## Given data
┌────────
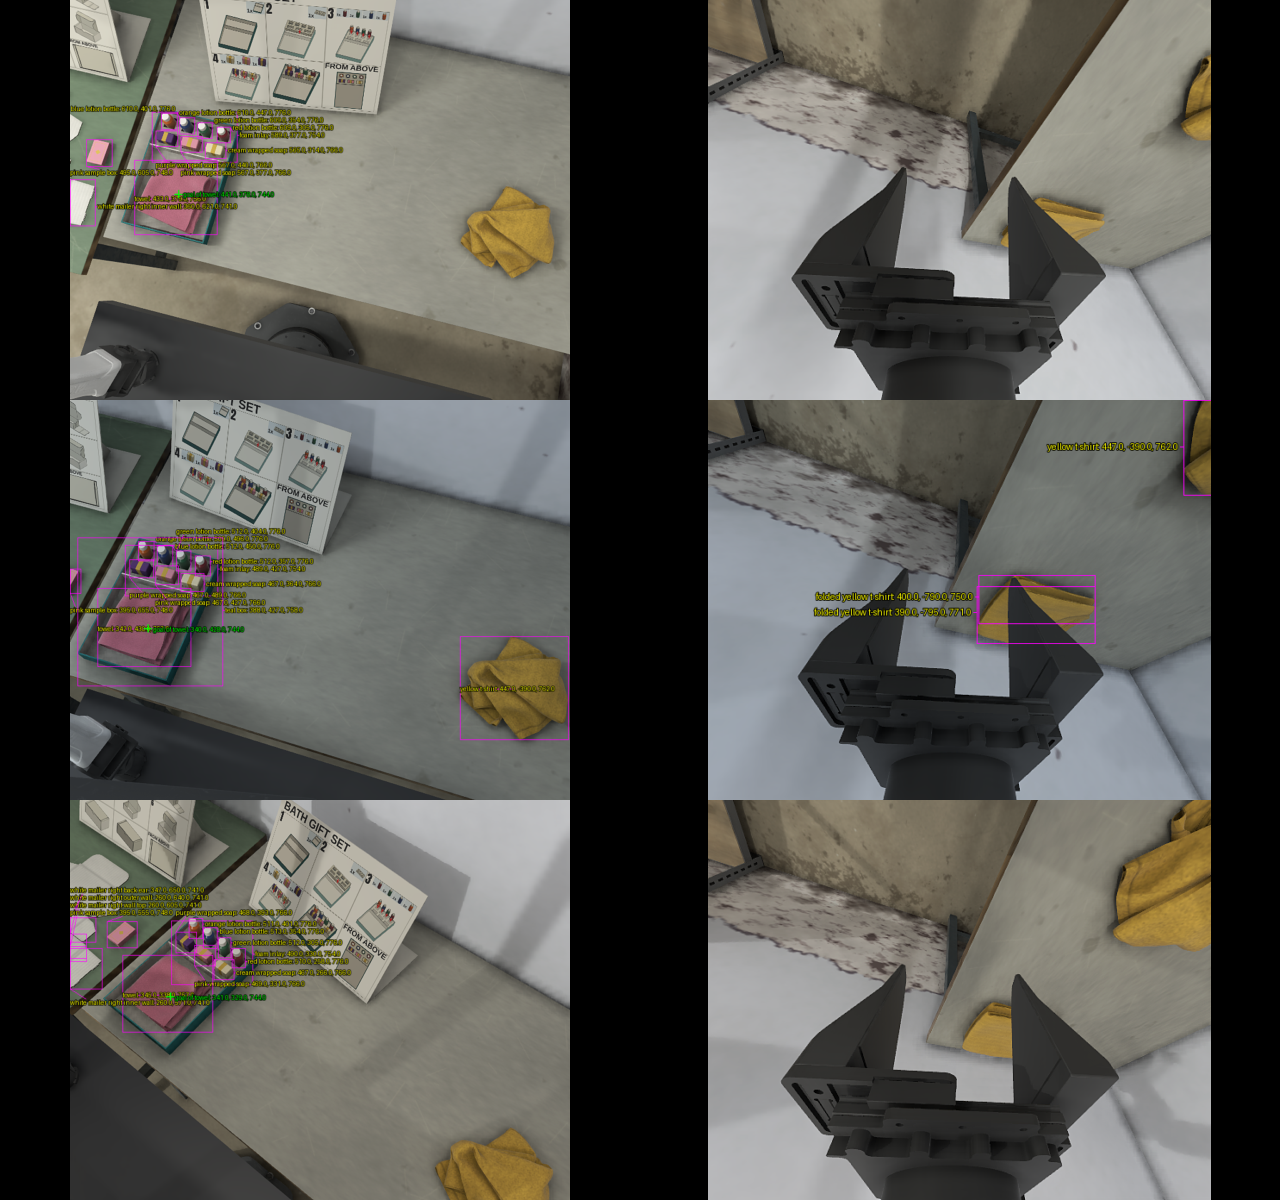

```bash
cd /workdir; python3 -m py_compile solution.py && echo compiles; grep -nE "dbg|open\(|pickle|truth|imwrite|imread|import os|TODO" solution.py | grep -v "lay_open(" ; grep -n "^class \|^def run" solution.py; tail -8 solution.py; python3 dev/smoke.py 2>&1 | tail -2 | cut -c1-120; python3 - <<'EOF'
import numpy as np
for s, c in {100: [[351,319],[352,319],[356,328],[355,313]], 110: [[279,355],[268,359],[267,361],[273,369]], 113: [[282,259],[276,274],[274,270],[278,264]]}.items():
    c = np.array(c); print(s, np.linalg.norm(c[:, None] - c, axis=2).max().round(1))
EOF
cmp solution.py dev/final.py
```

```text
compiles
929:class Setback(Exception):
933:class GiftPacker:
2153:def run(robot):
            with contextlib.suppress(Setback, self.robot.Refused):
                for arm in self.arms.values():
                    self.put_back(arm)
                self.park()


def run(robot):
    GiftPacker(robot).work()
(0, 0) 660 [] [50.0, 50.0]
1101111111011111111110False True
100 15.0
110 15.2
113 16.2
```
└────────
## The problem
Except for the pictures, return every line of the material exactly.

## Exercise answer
```bash
cd /workdir; python3 -m py_compile solution.py && echo compiles; grep -nE "dbg|open\(|pickle|truth|imwrite|imread|import os|TODO" solution.py | grep -v "lay_open(" ; grep -n "^class \|^def run" solution.py; tail -8 solution.py; python3 dev/smoke.py 2>&1 | tail -2 | cut -c1-120; python3 - <<'EOF'
import numpy as np
for s, c in {100: [[351,319],[352,319],[356,328],[355,313]], 110: [[279,355],[268,359],[267,361],[273,369]], 113: [[282,259],[276,274],[274,270],[278,264]]}.items():
    c = np.array(c); print(s, np.linalg.norm(c[:, None] - c, axis=2).max().round(1))
EOF
cmp solution.py dev/final.py
```

```text
compiles
929:class Setback(Exception):
933:class GiftPacker:
2153:def run(robot):
            with contextlib.suppress(Setback, self.robot.Refused):
                for arm in self.arms.values():
                    self.put_back(arm)
                self.park()


def run(robot):
    GiftPacker(robot).work()
(0, 0) 660 [] [50.0, 50.0]
1101111111011111111110False True
100 15.0
110 15.2
113 16.2
```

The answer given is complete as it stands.